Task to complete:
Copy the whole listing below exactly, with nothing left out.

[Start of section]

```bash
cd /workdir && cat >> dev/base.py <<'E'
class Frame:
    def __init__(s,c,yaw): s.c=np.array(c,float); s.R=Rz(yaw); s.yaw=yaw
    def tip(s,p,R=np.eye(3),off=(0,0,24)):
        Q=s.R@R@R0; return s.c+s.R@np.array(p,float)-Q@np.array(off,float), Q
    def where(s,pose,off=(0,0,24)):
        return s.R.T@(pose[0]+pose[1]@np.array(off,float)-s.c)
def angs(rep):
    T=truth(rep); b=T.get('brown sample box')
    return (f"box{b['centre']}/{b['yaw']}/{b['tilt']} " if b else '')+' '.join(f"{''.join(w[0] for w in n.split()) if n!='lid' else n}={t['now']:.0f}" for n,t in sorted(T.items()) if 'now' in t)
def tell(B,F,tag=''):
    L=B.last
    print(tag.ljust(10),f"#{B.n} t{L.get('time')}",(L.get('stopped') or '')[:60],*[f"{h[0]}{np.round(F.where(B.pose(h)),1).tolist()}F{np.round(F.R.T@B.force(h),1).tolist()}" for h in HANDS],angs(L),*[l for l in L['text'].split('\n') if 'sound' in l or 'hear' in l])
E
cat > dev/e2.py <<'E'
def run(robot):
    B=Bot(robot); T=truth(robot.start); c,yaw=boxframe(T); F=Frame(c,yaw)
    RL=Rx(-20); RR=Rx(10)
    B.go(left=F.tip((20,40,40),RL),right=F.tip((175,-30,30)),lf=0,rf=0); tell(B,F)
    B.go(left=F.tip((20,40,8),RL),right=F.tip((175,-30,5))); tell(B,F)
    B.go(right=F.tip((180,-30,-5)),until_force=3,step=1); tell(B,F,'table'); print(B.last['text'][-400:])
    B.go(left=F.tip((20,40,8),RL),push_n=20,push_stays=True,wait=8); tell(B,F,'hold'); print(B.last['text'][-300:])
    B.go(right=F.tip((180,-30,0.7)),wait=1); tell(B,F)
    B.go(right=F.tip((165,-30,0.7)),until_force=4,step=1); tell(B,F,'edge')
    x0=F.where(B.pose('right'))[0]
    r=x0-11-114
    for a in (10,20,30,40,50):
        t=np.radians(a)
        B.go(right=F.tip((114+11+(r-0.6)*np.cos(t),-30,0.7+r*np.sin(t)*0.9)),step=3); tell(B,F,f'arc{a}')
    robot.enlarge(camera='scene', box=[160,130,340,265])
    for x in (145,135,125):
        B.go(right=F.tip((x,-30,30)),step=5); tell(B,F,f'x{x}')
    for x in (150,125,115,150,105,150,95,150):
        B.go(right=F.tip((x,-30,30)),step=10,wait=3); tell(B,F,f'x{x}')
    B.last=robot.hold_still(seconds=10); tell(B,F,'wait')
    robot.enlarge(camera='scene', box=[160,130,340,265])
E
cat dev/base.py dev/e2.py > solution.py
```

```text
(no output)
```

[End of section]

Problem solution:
```bash
cd /workdir && cat >> dev/base.py <<'E'
class Frame:
    def __init__(s,c,yaw): s.c=np.array(c,float); s.R=Rz(yaw); s.yaw=yaw
    def tip(s,p,R=np.eye(3),off=(0,0,24)):
        Q=s.R@R@R0; return s.c+s.R@np.array(p,float)-Q@np.array(off,float), Q
    def where(s,pose,off=(0,0,24)):
        return s.R.T@(pose[0]+pose[1]@np.array(off,float)-s.c)
def angs(rep):
    T=truth(rep); b=T.get('brown sample box')
    return (f"box{b['centre']}/{b['yaw']}/{b['tilt']} " if b else '')+' '.join(f"{''.join(w[0] for w in n.split()) if n!='lid' else n}={t['now']:.0f}" for n,t in sorted(T.items()) if 'now' in t)
def tell(B,F,tag=''):
    L=B.last
    print(tag.ljust(10),f"#{B.n} t{L.get('time')}",(L.get('stopped') or '')[:60],*[f"{h[0]}{np.round(F.where(B.pose(h)),1).tolist()}F{np.round(F.R.T@B.force(h),1).tolist()}" for h in HANDS],angs(L),*[l for l in L['text'].split('\n') if 'sound' in l or 'hear' in l])
E
cat > dev/e2.py <<'E'
def run(robot):
    B=Bot(robot); T=truth(robot.start); c,yaw=boxframe(T); F=Frame(c,yaw)
    RL=Rx(-20); RR=Rx(10)
    B.go(left=F.tip((20,40,40),RL),right=F.tip((175,-30,30)),lf=0,rf=0); tell(B,F)
    B.go(left=F.tip((20,40,8),RL),right=F.tip((175,-30,5))); tell(B,F)
    B.go(right=F.tip((180,-30,-5)),until_force=3,step=1); tell(B,F,'table'); print(B.last['text'][-400:])
    B.go(left=F.tip((20,40,8),RL),push_n=20,push_stays=True,wait=8); tell(B,F,'hold'); print(B.last['text'][-300:])
    B.go(right=F.tip((180,-30,0.7)),wait=1); tell(B,F)
    B.go(right=F.tip((165,-30,0.7)),until_force=4,step=1); tell(B,F,'edge')
    x0=F.where(B.pose('right'))[0]
    r=x0-11-114
    for a in (10,20,30,40,50):
        t=np.radians(a)
        B.go(right=F.tip((114+11+(r-0.6)*np.cos(t),-30,0.7+r*np.sin(t)*0.9)),step=3); tell(B,F,f'arc{a}')
    robot.enlarge(camera='scene', box=[160,130,340,265])
    for x in (145,135,125):
        B.go(right=F.tip((x,-30,30)),step=5); tell(B,F,f'x{x}')
    for x in (150,125,115,150,105,150,95,150):
        B.go(right=F.tip((x,-30,30)),step=10,wait=3); tell(B,F,f'x{x}')
    B.last=robot.hold_still(seconds=10); tell(B,F,'wait')
    robot.enlarge(camera='scene', box=[160,130,340,265])
E
cat dev/base.py dev/e2.py > solution.py
```

```text
(no output)
```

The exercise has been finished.